Distributed systems: Stragglers

Reference paper:

• The Tail at Scale

Summary

One of the challenges in building large-scale systems is to consistently maintain low-latency in responses. Dean and Barroso, in their paper highlight techniques that can be used to build distributed systems that have an overall low-latency despite its constituent components having occasional high-latency. The authors first provide several reasons that contribute to high tail latency such as shared resources, queuing, daemons, garbage collection etc. and then they show that variability in latency of individual components lead to high overall service latency due to the “fan-out” architecture generally adopted in large-scale systems. The authors take inspiration from fault-tolerant systems and focus on techniques that reduce latency hiccups regardless of root cause. Finally, the authors introduce techniques such as sending the same request to multiple replicas and only considering the first response (hedged requests) and allowing multiple servers to communicate updates regarding requests (tied requests) to reduce tail latency.

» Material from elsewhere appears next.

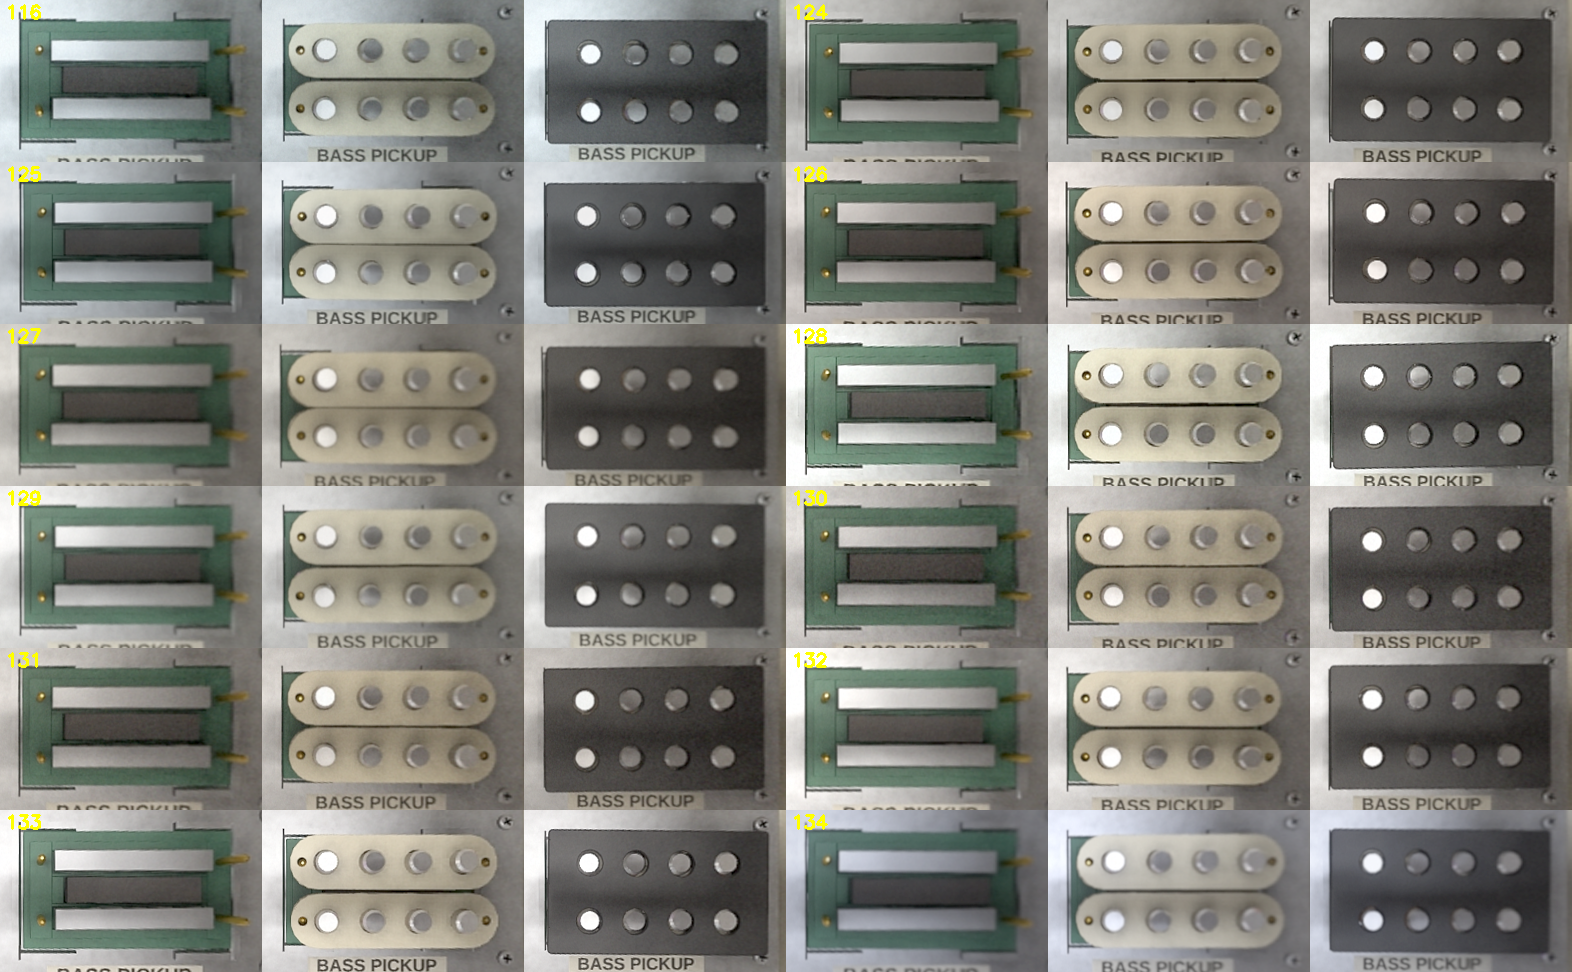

Other techniques proposed by the authors such as micro-partitioning, selective replication and latency-induced probation also lead to significant reduction in latency at larger scales.

Positive Points

• The authors made the paper accessible to a wider audience by using sufficient examples and metrics from real-world services provided by google. For example, the graph showing how the probability of high-service latency scales with number of servers was very insightful.
• In the last few sections of the paper, the authors provide important considerations to keep in mind while building production quality robust distributed systems such as canary requests. These techniques are also applicable to a broader range of services apart from information retrieval.
• For several design techniques that the authors proposed, they highlighted various trade-offs that were made in adopting those techniques. For example, the good-enough results provided by google search and skipping non-essential subsystems. Such accounts provide a deeper understanding of the issues faced in large-scale systems.

Drawbacks

• For some proposed techniques such as latency-induced probation and selective replication the authors do not carry out evaluations. It would have been helpful if they included some statistics about these techniques.
• The authors do not discuss the implications that write operations would have on their proposed techniques. For example, if we issue two write operations in hedged requests, a change may be made twice.
• The authors could have provided experiments that compare directly reducing component-level variability vs tail-tolerant techniques that mask or work around temporary latency pathologies to further enforce their points.

Research Questions

1. How would latency-induced probation work in case of writing to a server on probation?
2. In a complex large-scale distributed system, there are a lot of moving parts. How can one identify issues that are specially caused by latency variability? For example, some latency issues could be caused by faults/retries.
3. One of the modern commercial databases that use hedged requests is Cassandra. It uses the percentile heuristic to send 3 requests for each request. This increases the load on the server but provides better latency.